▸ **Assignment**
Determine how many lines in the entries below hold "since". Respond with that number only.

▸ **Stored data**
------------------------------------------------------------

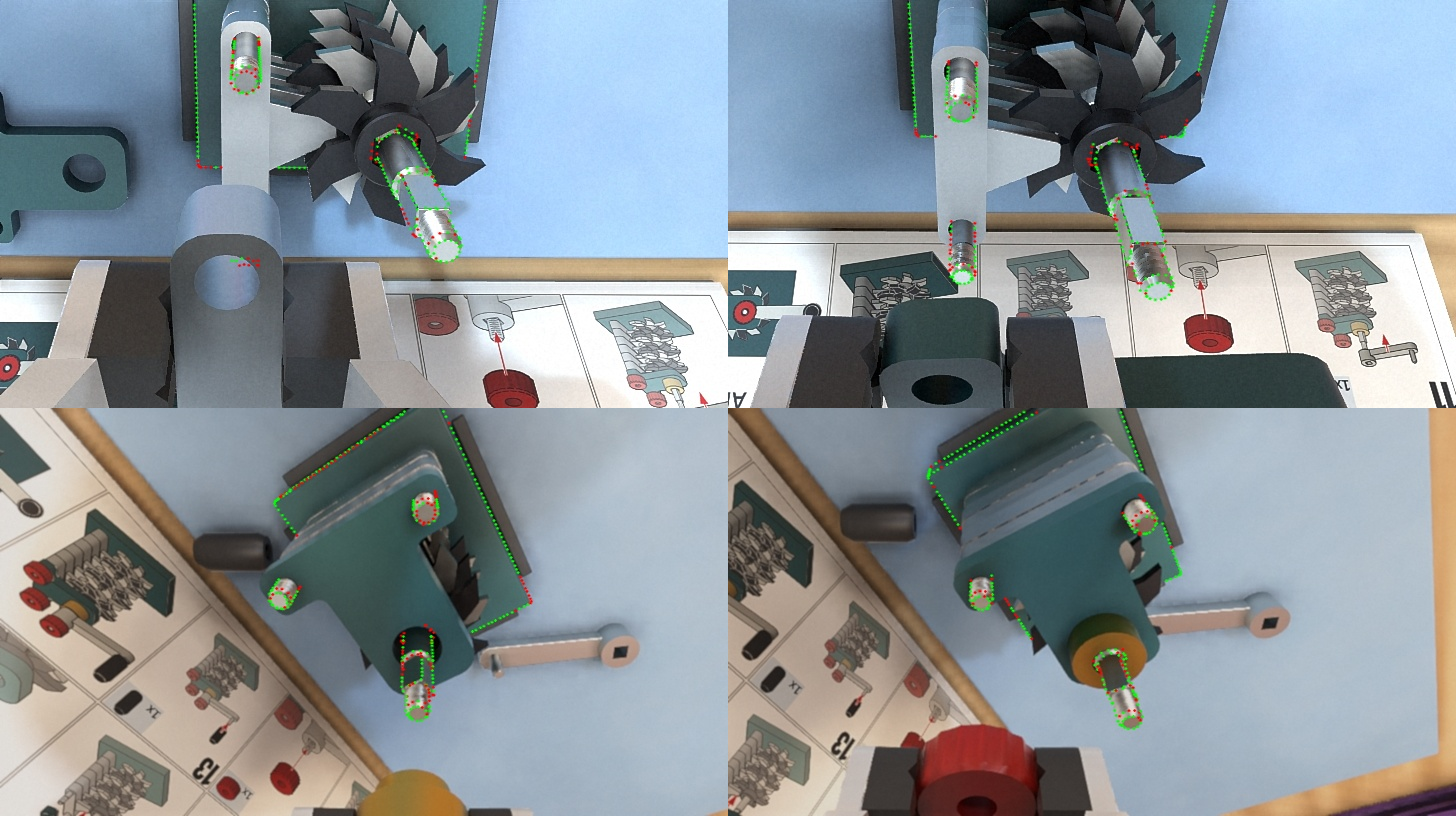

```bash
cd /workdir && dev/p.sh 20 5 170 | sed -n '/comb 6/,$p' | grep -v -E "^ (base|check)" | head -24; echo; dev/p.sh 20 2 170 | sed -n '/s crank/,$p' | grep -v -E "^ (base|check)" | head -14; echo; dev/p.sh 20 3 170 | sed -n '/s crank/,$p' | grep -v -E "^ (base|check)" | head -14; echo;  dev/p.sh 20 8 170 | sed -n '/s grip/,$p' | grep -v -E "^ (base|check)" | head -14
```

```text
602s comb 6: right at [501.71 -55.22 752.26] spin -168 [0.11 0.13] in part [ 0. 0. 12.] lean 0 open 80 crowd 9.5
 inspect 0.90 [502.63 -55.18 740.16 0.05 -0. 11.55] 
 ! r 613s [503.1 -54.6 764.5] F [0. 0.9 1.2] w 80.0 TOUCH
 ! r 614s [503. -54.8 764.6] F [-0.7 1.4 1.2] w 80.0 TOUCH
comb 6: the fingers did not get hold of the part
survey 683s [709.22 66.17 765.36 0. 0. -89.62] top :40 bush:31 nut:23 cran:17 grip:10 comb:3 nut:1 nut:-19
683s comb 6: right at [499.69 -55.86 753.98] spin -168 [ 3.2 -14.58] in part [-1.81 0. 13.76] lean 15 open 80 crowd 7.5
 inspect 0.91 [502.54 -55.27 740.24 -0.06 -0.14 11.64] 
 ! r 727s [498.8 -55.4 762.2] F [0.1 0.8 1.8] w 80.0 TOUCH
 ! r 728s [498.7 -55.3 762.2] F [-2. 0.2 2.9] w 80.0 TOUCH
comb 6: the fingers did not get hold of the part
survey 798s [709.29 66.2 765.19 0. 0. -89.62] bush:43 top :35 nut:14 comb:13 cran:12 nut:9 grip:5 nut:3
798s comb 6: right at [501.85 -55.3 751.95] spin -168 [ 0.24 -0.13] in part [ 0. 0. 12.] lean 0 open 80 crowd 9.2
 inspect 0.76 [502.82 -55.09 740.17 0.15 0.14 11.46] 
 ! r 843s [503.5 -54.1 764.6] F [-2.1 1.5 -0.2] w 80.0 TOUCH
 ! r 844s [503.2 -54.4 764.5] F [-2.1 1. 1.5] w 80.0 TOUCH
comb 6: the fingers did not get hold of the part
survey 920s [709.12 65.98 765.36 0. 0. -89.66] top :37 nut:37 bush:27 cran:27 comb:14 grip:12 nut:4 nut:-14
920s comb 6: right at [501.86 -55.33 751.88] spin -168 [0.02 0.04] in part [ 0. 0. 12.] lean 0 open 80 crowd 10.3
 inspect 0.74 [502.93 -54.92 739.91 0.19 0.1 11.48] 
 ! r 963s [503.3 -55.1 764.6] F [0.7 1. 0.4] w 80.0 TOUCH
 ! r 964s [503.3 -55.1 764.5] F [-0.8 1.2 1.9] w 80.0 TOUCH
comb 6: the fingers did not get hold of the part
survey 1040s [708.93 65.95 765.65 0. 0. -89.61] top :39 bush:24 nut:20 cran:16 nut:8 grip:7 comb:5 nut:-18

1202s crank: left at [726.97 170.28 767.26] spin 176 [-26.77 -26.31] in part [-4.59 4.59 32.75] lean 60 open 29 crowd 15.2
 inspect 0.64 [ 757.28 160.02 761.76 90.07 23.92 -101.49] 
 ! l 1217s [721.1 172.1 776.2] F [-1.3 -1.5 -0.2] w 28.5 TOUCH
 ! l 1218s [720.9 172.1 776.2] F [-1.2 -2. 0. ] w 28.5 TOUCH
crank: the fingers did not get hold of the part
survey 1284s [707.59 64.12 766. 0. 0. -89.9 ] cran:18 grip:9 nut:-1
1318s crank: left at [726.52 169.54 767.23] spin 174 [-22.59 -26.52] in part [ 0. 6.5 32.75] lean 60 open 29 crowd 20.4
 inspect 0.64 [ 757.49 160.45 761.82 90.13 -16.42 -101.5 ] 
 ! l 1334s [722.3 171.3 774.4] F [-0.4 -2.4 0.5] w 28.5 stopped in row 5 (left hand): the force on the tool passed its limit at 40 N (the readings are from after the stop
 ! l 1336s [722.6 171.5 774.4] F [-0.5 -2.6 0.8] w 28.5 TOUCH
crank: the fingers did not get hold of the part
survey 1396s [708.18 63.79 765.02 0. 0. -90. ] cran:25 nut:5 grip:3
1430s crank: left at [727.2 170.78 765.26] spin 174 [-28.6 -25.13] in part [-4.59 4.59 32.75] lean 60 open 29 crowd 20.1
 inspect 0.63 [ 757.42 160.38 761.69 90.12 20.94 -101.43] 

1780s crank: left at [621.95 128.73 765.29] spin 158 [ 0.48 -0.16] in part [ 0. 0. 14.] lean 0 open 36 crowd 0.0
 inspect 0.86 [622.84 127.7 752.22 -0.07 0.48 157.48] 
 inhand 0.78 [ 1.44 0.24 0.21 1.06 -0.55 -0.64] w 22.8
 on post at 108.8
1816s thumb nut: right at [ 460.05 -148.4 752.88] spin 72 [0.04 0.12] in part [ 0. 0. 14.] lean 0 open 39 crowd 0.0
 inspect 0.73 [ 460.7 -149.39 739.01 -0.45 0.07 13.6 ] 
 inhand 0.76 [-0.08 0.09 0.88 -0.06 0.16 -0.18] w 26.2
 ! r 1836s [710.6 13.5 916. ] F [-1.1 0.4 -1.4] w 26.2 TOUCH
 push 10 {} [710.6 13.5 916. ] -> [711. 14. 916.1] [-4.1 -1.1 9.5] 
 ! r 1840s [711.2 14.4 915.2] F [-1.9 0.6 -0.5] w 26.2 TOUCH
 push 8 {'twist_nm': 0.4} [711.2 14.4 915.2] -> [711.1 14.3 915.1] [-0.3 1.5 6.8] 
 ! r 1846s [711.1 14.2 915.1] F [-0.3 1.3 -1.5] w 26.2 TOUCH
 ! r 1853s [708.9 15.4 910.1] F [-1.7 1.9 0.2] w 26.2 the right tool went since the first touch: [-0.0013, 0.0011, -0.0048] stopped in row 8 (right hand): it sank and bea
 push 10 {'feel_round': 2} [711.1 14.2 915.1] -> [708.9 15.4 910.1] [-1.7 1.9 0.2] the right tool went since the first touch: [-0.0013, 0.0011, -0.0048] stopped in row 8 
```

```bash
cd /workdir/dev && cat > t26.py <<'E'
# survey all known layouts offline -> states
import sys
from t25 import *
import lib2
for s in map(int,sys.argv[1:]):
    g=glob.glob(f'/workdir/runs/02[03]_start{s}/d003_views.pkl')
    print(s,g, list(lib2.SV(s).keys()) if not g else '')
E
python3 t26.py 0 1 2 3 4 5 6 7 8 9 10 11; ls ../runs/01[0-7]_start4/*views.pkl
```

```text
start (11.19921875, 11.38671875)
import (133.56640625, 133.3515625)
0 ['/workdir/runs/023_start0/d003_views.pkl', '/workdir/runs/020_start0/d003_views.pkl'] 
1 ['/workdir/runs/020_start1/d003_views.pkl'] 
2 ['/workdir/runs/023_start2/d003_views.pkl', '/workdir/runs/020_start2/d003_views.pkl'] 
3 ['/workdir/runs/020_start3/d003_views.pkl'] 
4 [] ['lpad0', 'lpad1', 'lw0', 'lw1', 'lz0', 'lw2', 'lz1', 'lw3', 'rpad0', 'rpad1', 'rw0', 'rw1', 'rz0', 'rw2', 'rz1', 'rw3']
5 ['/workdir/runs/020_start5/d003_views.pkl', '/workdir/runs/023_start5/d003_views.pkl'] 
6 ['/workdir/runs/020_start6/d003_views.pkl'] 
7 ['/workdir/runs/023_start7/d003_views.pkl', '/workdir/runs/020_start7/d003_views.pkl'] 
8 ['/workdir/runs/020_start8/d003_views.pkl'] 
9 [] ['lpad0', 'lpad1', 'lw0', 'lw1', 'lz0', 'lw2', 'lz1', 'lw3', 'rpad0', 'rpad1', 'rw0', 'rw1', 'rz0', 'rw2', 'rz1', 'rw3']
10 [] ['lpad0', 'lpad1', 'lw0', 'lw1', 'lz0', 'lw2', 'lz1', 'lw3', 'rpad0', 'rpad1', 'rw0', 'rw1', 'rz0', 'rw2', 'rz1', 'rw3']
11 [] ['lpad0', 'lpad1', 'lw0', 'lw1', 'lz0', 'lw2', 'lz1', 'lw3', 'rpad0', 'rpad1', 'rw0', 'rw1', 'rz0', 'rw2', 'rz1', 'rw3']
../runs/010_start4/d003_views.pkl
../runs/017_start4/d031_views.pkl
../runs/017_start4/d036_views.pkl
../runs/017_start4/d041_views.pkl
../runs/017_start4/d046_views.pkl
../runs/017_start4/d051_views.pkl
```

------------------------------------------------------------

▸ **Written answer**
2